The pharmaceutical and nutraceutical industries face the challenge of optimizing resources and reducing waste. In this context, the valorization of by-products from agro-industrial fruit and vegetable processing represents a sustainable and economically relevant strategy. Inadequate disposal of these co-products generates significant environmental and economic impacts, threatening food security.
This study aimed to evaluate the nutritional and bioactive potential of pumpkin peel to propose a valorization strategy as a food additive. We conducted a comprehensive characterization of its chemical composition, including the quantification of total sugars, lipids, vitamins, mineral salts, and ash. Simultaneously, the content of bioactive compounds (phenolic compounds, carotenoids, and flavonoids) was determined. Antioxidant activity was assessed by a battery of in vitro tests, including total antioxidant capacity (TAC), DPPH and ABTS radical scavenging tests, ferric reducing antioxidant power (FRAP), and the β-carotene bleaching test. Furthermore, antidiabetic activity was explored.

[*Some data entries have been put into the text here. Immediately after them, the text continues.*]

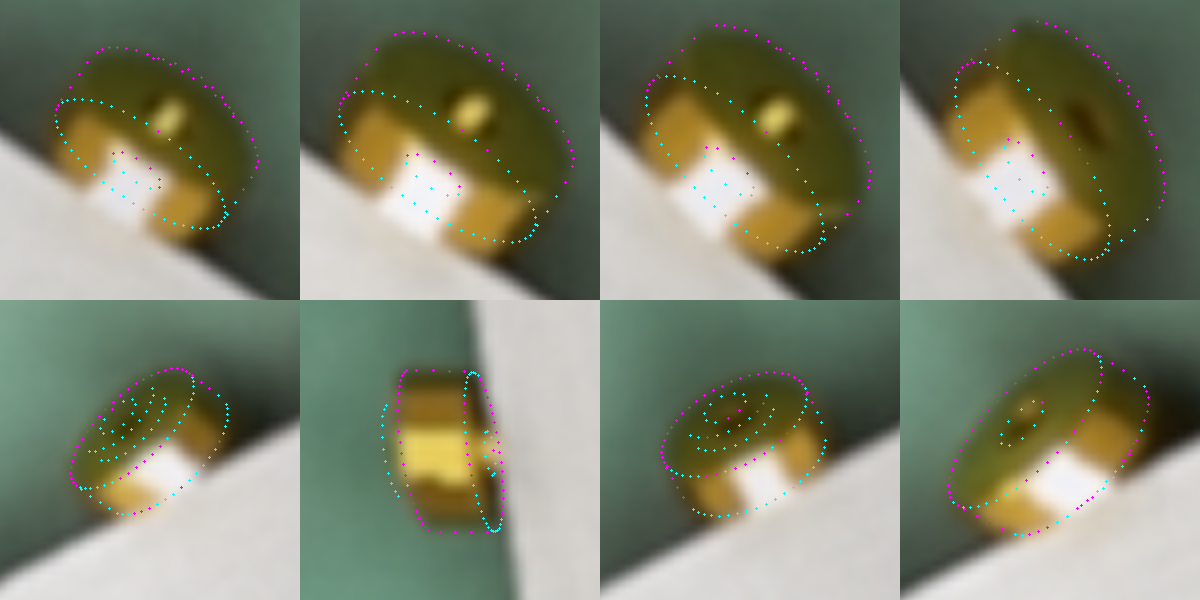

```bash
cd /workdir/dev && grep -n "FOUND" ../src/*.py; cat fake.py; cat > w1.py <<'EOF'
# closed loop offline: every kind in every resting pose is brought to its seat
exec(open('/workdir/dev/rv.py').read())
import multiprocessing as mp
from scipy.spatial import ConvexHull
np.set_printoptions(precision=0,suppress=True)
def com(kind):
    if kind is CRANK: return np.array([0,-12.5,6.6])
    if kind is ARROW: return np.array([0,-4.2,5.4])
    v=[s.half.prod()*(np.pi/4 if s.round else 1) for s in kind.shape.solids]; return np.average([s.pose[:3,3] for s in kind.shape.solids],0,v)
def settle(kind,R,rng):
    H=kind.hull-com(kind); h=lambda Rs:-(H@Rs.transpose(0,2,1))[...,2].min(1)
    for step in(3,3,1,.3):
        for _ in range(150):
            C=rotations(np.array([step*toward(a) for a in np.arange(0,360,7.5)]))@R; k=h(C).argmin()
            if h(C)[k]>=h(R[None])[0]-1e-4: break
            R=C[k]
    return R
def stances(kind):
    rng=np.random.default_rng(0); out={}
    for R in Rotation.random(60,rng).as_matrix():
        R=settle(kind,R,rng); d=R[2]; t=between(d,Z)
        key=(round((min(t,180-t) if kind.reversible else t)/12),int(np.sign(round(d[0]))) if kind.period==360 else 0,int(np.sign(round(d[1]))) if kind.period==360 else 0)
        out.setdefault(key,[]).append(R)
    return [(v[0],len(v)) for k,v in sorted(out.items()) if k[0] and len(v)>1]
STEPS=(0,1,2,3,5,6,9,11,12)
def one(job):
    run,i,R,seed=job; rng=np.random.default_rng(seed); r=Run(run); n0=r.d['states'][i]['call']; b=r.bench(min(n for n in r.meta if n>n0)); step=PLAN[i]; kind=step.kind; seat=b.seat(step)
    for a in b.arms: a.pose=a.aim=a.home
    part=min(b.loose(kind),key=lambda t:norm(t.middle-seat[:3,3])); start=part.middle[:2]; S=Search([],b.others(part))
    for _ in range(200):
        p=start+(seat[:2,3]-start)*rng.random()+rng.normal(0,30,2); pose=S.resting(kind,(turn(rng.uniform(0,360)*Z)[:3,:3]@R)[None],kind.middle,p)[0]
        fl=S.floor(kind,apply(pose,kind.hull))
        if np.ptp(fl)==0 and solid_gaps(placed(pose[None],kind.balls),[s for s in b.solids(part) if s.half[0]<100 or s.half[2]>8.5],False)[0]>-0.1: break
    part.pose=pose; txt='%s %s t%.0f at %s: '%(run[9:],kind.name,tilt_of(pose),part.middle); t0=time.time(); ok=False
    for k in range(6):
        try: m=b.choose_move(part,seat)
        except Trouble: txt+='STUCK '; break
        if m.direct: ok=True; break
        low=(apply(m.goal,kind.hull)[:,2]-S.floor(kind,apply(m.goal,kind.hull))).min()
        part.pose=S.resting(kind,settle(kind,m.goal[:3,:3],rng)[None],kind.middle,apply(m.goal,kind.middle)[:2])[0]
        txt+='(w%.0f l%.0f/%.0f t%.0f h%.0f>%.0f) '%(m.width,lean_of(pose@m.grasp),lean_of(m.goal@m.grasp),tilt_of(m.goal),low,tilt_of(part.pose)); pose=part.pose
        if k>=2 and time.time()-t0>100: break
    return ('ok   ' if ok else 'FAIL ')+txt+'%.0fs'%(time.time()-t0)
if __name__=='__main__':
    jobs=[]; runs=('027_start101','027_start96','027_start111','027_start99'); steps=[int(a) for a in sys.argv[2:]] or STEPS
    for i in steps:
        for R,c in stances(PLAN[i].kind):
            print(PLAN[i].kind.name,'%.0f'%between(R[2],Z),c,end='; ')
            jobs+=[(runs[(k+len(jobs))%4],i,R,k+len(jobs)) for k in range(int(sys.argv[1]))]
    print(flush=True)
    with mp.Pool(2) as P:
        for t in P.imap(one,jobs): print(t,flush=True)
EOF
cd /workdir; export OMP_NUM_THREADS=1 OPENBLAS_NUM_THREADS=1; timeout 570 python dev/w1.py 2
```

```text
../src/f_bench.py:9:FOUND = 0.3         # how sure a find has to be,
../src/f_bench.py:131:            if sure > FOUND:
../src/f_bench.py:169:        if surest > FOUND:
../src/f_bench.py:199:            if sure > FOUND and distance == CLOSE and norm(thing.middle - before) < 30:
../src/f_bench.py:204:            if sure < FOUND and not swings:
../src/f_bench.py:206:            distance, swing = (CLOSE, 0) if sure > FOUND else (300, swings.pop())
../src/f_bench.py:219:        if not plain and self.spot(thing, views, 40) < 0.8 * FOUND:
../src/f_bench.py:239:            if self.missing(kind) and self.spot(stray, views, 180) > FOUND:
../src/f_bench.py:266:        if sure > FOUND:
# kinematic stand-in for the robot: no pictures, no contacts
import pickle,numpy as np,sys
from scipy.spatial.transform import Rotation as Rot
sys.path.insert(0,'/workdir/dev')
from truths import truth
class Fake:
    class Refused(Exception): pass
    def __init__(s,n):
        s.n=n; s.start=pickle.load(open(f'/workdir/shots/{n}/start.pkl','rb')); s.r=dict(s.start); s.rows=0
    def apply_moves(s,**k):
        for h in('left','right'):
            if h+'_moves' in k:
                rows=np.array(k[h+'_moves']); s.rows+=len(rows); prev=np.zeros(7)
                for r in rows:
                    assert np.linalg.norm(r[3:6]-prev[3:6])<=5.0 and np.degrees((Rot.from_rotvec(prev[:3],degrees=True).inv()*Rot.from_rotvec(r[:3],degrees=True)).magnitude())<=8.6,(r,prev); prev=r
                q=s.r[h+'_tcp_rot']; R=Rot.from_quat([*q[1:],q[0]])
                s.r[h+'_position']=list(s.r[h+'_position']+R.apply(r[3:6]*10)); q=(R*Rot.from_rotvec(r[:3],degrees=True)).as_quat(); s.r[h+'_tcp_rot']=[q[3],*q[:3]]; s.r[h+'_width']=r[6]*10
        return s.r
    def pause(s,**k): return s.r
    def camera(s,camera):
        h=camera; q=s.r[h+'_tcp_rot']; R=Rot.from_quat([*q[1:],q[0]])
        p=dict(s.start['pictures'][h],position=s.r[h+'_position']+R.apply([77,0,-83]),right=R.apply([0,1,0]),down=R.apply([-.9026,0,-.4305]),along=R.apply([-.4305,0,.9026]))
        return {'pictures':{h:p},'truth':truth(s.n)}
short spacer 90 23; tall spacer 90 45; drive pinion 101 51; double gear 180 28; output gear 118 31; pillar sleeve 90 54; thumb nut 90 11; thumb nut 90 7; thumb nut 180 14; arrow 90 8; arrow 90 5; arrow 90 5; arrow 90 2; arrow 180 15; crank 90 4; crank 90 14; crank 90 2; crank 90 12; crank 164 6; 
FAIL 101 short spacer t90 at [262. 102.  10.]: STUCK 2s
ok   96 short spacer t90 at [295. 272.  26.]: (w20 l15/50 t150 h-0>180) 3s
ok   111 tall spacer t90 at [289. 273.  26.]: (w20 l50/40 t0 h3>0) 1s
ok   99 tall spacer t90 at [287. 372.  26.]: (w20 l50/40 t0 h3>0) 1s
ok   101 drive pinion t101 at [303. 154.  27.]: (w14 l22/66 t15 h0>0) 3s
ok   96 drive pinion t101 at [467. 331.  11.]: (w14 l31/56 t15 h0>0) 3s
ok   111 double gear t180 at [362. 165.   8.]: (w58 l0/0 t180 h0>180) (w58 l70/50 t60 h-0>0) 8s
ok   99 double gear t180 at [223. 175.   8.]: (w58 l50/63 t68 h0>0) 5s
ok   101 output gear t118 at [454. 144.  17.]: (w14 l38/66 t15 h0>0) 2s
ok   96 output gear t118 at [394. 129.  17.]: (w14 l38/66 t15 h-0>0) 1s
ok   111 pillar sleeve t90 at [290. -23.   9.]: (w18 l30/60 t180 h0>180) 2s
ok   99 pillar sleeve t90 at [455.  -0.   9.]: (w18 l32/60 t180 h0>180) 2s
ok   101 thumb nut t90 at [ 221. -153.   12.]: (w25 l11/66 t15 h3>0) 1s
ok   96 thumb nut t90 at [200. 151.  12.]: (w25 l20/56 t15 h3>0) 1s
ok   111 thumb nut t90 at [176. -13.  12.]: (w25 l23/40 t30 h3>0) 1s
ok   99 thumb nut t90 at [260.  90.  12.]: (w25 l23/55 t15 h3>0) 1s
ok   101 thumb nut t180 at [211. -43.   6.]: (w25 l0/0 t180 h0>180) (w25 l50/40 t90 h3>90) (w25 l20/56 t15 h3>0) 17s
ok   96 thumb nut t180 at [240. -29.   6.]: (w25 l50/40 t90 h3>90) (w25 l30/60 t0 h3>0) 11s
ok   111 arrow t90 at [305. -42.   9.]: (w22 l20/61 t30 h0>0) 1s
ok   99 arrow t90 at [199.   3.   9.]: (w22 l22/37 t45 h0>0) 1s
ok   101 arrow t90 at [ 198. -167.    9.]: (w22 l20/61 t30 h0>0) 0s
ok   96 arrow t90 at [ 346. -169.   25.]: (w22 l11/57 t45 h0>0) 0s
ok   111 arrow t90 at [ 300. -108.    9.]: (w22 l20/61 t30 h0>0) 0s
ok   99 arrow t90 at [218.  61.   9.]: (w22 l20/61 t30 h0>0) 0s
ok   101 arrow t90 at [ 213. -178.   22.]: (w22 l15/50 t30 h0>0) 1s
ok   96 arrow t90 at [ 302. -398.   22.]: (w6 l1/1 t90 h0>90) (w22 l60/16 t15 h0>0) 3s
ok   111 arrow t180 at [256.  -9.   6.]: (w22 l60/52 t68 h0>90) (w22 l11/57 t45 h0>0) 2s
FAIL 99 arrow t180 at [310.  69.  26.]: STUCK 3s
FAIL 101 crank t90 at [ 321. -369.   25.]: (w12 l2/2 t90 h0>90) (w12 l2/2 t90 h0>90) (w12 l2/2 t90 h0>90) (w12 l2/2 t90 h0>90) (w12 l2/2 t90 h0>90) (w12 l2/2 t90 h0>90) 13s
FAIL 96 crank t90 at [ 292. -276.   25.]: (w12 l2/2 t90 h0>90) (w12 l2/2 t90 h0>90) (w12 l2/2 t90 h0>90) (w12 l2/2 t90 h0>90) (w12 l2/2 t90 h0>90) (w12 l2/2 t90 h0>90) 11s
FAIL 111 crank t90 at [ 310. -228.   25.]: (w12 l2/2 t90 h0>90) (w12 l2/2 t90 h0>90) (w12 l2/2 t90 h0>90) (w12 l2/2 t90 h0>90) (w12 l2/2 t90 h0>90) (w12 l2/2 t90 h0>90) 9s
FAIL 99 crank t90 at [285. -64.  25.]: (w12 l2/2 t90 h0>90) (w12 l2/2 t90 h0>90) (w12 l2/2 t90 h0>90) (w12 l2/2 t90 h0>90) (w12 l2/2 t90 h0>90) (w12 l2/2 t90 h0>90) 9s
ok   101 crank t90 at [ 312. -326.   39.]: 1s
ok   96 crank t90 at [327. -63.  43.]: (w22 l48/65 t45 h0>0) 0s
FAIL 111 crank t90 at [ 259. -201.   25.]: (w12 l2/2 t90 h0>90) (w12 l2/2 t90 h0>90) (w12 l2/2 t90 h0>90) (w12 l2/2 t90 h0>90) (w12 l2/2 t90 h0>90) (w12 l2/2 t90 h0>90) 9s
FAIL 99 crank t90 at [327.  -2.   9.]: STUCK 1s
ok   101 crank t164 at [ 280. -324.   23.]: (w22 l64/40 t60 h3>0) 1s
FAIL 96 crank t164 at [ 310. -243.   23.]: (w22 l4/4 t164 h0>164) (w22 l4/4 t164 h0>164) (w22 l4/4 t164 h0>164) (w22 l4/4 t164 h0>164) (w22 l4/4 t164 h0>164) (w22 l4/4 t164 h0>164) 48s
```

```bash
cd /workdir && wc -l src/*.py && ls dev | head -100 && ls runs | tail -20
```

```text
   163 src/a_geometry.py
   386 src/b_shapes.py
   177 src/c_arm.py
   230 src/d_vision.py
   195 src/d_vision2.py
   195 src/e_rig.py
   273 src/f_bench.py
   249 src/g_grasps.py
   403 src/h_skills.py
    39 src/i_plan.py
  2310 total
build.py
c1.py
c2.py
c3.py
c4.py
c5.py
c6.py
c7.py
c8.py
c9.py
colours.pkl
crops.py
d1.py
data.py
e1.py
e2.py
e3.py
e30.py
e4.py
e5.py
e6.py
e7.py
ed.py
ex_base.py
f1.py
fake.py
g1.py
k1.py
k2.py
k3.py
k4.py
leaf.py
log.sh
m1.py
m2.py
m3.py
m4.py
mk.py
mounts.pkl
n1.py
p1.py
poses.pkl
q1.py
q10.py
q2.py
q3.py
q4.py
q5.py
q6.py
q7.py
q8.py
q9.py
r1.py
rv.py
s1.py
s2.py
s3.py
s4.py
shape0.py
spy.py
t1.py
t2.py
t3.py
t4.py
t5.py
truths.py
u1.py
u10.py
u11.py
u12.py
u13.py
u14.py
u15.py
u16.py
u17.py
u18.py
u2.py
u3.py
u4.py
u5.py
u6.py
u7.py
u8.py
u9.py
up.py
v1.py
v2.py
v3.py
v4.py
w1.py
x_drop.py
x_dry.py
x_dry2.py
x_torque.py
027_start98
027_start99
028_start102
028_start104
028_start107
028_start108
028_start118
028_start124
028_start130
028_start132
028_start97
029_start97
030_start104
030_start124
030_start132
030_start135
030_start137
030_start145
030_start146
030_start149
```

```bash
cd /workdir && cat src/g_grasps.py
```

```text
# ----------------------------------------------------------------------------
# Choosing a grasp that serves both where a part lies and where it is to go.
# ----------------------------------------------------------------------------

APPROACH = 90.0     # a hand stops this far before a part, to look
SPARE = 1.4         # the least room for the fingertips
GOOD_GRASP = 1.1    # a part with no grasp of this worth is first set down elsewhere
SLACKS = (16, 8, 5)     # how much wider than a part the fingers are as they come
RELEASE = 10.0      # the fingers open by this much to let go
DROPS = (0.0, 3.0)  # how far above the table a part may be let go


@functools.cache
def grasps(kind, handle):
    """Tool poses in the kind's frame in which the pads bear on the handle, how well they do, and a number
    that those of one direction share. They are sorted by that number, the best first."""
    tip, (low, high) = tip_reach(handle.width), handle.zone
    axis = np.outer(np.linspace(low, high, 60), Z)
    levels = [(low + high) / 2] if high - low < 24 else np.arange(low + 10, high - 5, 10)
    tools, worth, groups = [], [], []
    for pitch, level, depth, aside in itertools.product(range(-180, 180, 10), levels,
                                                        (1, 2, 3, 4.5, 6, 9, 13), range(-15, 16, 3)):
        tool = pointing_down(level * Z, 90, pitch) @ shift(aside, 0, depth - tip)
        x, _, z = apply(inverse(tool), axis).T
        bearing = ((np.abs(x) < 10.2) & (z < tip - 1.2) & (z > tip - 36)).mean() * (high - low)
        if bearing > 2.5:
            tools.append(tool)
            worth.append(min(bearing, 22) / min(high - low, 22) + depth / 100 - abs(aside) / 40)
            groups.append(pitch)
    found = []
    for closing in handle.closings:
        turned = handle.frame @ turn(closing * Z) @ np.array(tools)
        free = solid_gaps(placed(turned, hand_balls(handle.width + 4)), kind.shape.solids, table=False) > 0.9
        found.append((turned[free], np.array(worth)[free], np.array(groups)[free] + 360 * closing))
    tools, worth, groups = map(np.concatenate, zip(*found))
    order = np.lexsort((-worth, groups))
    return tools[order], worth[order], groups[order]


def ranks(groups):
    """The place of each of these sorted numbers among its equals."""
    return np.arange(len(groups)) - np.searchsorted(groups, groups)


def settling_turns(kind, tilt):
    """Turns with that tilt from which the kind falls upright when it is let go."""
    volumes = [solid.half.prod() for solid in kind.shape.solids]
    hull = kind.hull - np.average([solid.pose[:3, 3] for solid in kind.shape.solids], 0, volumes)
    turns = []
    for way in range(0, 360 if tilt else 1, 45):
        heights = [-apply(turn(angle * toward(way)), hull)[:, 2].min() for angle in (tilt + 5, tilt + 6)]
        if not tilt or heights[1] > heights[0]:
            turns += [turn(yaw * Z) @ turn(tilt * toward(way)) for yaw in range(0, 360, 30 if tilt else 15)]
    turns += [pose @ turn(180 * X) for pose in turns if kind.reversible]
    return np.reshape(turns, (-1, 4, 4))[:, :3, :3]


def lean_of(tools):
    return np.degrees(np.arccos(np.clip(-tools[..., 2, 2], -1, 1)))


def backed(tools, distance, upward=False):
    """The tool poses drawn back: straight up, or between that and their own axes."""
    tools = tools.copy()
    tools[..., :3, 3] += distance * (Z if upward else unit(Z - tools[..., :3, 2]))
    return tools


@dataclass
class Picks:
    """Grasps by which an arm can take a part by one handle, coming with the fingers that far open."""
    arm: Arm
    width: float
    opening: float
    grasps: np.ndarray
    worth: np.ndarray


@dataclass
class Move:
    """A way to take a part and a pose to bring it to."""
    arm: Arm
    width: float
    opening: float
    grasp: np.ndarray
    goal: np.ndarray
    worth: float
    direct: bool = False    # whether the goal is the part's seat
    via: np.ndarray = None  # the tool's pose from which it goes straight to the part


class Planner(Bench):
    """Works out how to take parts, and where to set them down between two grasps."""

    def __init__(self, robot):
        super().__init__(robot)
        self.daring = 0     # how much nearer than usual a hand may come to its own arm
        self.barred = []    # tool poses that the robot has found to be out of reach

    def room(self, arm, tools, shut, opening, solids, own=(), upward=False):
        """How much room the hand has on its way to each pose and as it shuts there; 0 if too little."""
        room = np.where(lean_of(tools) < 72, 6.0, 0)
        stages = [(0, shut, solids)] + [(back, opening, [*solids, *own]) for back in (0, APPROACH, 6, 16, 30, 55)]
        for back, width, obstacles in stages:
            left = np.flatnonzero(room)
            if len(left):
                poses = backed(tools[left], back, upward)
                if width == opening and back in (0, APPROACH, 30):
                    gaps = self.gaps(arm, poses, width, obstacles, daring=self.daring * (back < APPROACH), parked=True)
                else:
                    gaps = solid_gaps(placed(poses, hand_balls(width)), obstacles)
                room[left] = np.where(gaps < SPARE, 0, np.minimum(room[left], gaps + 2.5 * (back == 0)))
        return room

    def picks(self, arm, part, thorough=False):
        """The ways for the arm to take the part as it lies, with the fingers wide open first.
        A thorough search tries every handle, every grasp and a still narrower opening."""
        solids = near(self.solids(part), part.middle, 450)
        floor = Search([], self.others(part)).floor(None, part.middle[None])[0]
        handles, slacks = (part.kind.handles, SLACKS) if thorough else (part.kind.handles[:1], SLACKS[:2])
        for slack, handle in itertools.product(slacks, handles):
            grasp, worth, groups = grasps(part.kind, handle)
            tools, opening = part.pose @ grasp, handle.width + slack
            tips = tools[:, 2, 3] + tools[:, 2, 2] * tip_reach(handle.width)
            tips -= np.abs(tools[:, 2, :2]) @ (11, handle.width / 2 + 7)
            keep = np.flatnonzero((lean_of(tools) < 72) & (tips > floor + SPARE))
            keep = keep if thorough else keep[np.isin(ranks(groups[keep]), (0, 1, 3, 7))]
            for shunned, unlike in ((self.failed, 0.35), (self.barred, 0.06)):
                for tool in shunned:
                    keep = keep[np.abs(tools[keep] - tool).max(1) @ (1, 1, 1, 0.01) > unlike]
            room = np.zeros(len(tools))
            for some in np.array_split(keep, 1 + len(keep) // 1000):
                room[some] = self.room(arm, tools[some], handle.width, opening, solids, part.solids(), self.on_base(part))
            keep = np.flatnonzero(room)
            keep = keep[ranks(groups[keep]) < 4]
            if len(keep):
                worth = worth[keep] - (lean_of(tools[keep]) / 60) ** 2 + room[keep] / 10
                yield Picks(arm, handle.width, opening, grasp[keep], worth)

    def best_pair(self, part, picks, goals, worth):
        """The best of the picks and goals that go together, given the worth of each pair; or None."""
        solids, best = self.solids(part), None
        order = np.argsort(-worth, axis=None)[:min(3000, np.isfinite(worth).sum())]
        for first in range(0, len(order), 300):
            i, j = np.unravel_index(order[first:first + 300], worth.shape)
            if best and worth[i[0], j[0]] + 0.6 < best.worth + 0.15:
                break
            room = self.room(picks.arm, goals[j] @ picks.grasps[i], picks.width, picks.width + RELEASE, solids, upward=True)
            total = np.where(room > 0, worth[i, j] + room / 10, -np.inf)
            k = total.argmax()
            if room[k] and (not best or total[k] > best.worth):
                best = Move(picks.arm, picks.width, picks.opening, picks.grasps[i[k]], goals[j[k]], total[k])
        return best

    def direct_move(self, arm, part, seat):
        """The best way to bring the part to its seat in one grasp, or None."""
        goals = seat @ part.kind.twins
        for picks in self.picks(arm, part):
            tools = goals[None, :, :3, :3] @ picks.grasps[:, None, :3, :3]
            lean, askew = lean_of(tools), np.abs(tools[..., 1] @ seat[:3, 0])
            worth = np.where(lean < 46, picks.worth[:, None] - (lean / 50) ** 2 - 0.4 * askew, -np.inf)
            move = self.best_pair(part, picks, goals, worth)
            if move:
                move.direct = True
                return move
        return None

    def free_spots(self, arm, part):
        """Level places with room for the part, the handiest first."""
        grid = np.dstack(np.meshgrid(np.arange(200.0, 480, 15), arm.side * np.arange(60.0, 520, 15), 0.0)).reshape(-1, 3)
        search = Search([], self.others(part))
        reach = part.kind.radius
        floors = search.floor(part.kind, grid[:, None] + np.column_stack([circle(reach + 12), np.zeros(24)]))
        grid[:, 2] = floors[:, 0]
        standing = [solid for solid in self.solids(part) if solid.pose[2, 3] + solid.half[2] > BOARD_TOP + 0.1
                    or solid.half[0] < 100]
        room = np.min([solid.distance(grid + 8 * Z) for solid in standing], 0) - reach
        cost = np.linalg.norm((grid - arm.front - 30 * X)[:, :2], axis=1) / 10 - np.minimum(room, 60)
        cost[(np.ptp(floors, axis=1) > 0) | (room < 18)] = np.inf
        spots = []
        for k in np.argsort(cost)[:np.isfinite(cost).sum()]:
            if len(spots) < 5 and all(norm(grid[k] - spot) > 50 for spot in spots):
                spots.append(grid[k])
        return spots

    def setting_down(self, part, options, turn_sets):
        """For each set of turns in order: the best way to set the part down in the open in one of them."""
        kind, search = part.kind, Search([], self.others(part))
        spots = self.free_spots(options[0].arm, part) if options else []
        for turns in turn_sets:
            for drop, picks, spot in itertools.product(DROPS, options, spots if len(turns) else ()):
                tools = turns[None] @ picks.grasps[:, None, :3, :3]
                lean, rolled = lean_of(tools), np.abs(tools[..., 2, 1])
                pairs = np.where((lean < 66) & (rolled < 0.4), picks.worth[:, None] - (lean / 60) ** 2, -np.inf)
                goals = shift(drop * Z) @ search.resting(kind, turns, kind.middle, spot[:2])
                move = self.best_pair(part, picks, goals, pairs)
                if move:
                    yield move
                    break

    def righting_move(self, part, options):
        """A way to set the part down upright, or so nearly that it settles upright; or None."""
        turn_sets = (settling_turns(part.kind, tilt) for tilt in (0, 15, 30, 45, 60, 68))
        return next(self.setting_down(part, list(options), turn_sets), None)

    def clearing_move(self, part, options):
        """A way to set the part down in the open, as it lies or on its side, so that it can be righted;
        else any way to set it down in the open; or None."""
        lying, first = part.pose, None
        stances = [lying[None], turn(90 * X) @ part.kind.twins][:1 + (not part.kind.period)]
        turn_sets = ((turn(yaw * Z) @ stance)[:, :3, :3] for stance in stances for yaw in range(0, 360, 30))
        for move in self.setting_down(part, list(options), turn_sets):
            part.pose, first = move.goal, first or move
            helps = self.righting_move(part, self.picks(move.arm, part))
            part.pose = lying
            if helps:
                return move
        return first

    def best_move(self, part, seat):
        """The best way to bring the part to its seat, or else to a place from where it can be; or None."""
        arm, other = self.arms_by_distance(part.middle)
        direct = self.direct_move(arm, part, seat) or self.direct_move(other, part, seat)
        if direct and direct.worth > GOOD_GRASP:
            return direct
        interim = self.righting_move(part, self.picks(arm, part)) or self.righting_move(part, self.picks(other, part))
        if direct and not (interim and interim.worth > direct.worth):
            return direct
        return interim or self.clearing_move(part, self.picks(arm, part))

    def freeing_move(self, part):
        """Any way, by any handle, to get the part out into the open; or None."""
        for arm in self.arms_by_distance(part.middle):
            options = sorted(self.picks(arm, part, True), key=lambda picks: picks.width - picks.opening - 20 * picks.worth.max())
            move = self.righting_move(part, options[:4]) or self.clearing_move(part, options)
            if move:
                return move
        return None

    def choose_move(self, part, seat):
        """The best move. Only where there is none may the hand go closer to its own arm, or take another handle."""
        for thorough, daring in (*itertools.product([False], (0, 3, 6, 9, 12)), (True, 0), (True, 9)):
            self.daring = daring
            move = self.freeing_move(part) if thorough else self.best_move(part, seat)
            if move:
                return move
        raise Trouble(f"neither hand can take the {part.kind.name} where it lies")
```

The obtained results demonstrate that pumpkin peel is a substantial source of vitamins, mineral salts, and bioactive phytochemicals, notably carotenoids and phenolic compounds. This richness confers significant antioxidant and antidiabetic properties to this by-product. These findings suggest a high potential for integrating pumpkin peel into food formulations, particularly those intended for nutritional enrichment and the prevention or management of diabetes, thereby contributing to a circular and sustainable approach in the agro-industry.